The problem of efficient approximation of a linear operator induced by the Gaussian or softmax kernel is often addressed using random features (RFs) which yield an unbiased approximation of the operator's result. Such operators emerge in important applications ranging from kernel methods to efficient Transformers. We propose parameterized, positive, non-trigonometric RFs which approximate Gaussian and softmax-kernels. In contrast to traditional RF approximations, parameters of these new methods can be optimized to reduce the variance of the approximation, and the optimum can be expressed in closed form. We show that our methods lead to variance reduction in practice ($e^{10}$-times smaller variance and beyond) and outperform previous methods in a kernel regression task.
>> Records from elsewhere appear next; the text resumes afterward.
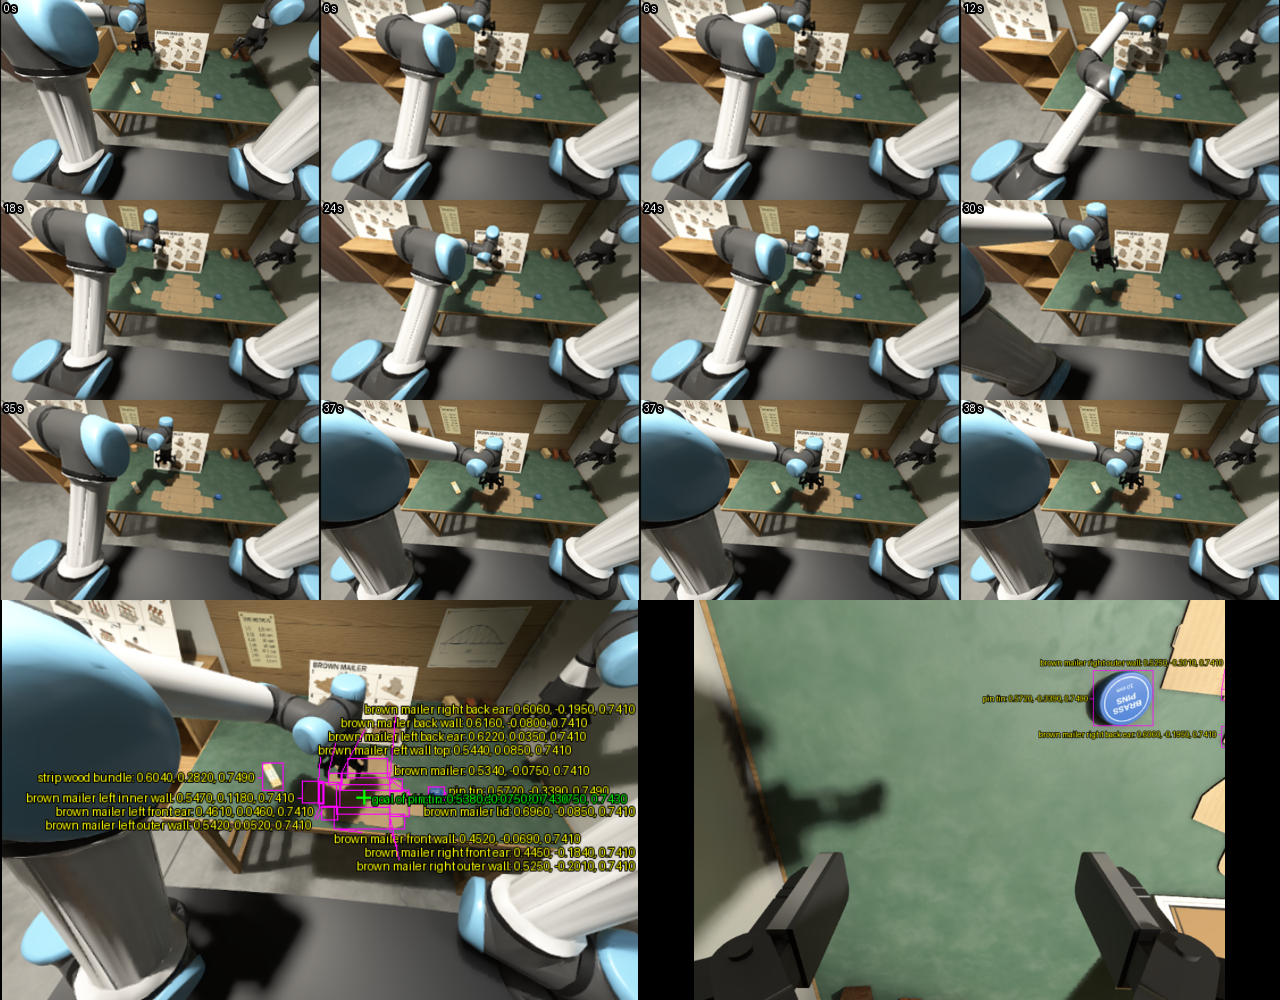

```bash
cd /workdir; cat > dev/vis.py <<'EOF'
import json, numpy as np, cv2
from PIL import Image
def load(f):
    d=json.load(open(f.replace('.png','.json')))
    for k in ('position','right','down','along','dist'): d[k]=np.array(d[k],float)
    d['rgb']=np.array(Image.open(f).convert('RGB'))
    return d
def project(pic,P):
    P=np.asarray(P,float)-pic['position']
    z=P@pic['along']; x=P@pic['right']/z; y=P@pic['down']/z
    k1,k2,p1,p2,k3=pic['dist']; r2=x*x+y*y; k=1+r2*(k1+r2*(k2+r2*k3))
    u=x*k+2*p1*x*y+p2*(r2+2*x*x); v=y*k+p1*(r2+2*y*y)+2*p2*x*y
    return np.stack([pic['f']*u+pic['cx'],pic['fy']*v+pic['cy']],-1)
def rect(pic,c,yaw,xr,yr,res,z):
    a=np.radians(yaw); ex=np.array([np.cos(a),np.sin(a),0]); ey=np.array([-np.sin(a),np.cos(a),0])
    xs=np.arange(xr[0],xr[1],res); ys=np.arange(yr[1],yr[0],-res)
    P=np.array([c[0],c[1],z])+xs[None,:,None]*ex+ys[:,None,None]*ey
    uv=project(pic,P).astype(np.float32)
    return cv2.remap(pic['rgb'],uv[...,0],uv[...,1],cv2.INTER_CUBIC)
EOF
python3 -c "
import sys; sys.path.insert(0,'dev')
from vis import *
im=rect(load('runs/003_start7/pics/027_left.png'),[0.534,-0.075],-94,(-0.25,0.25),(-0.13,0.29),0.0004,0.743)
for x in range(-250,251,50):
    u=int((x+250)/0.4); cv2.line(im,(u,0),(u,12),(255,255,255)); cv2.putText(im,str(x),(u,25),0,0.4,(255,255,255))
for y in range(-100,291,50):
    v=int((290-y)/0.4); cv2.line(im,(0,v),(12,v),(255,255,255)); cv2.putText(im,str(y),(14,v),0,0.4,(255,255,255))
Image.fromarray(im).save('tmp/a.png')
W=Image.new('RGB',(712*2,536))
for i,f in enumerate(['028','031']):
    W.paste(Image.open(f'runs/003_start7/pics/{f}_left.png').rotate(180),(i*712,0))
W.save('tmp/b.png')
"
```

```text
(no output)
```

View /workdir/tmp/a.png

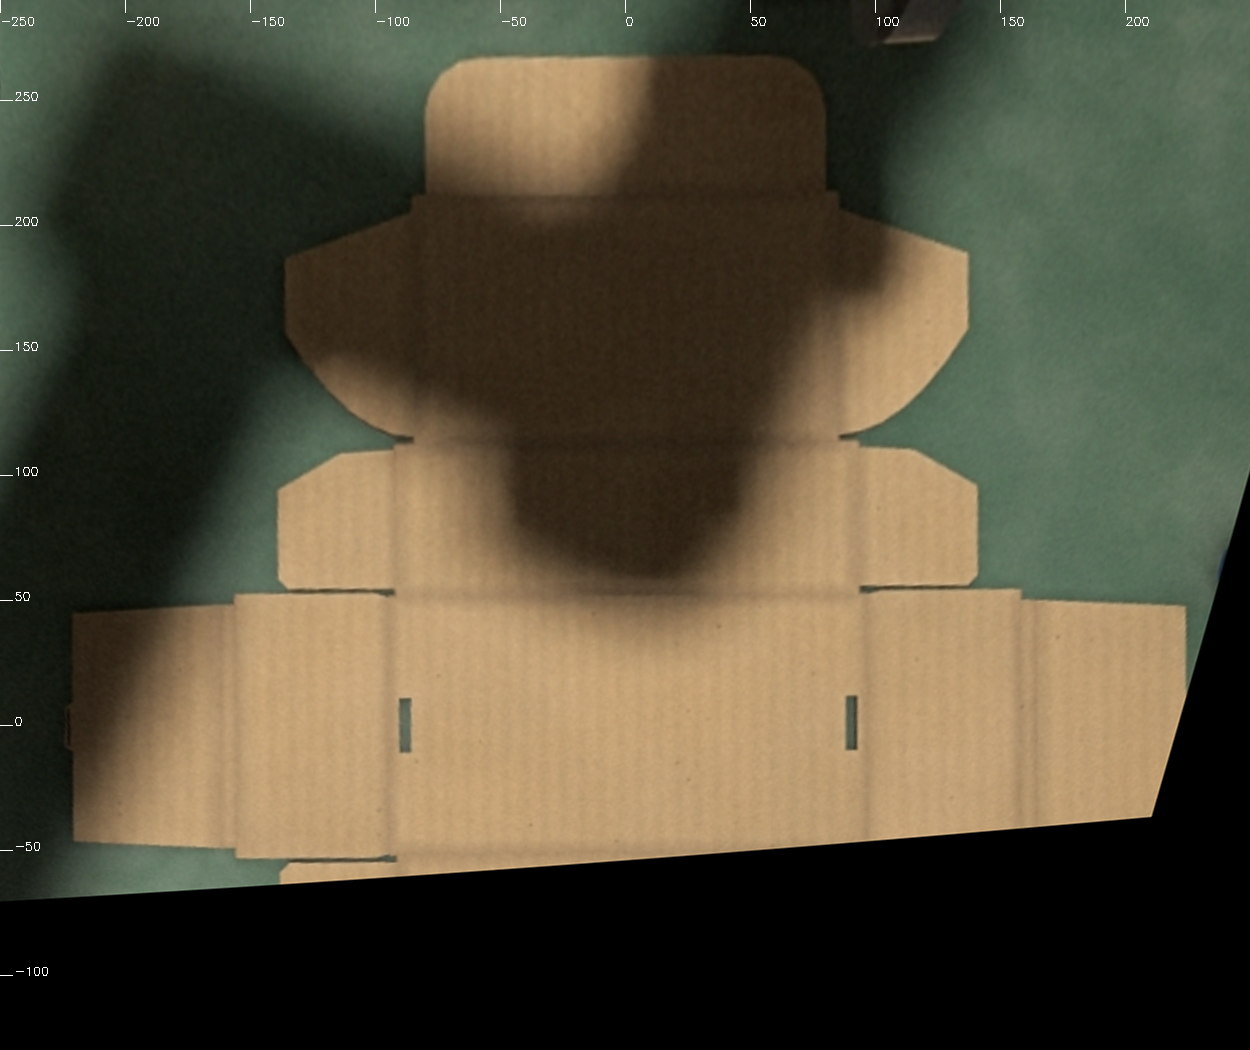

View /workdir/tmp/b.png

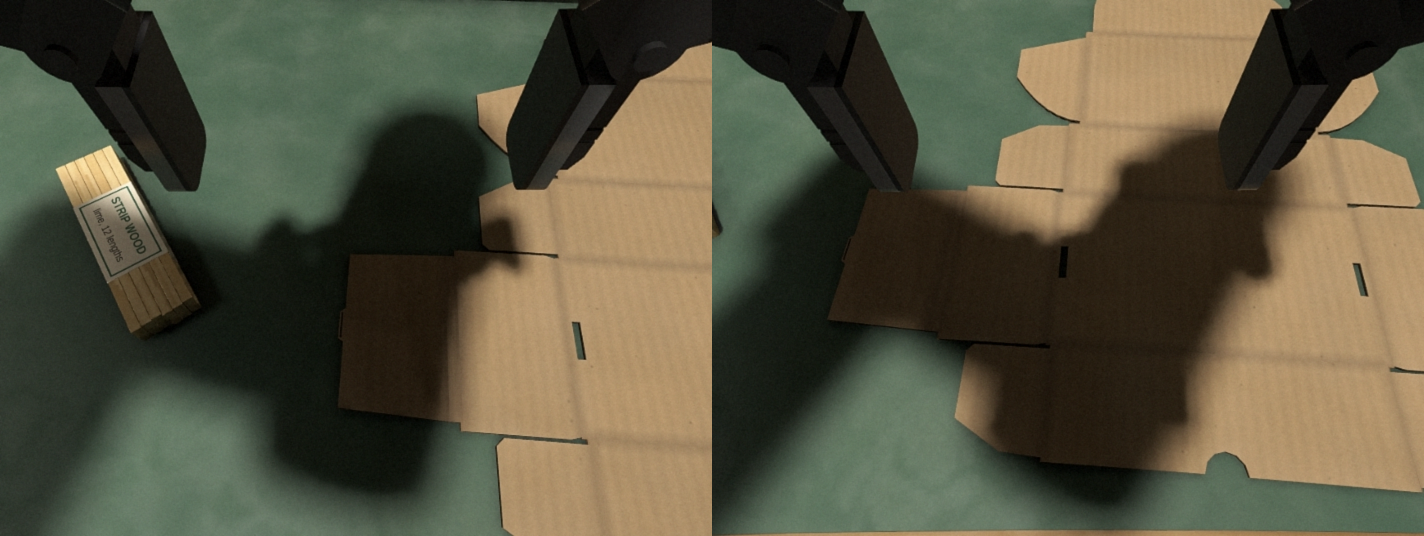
Using our proposed mechanism, we also present FAVOR#, a method for self-attention approximation in Transformers. We show that FAVOR# outperforms other random feature methods in speech modelling and natural language processing.

翻译：高斯核或softmax核诱导的线性算子高效近似问题，常通过随机特征方法解决，该方法可产生算子结果的无偏近似。此类算子广泛应用于核方法至高效Transformer等重要领域。本文提出参数化、正定、非三角形式的随机特征，用于近似高斯核与softmax核。与传统随机特征方法不同，这些新方法的参数可优化以降低近似方差，且最优解可表达为闭式解析形式。我们证明该方法在实践中可实现方差降低（方差减小10¹⁰倍以上），并在核回归任务中超越先前方法。基于所提机制，我们进一步提出FAVOR#——一种用于Transformer自注意力近似的方法。实验表明FAVOR#在语音建模与自然语言处理任务中优于其他随机特征方法。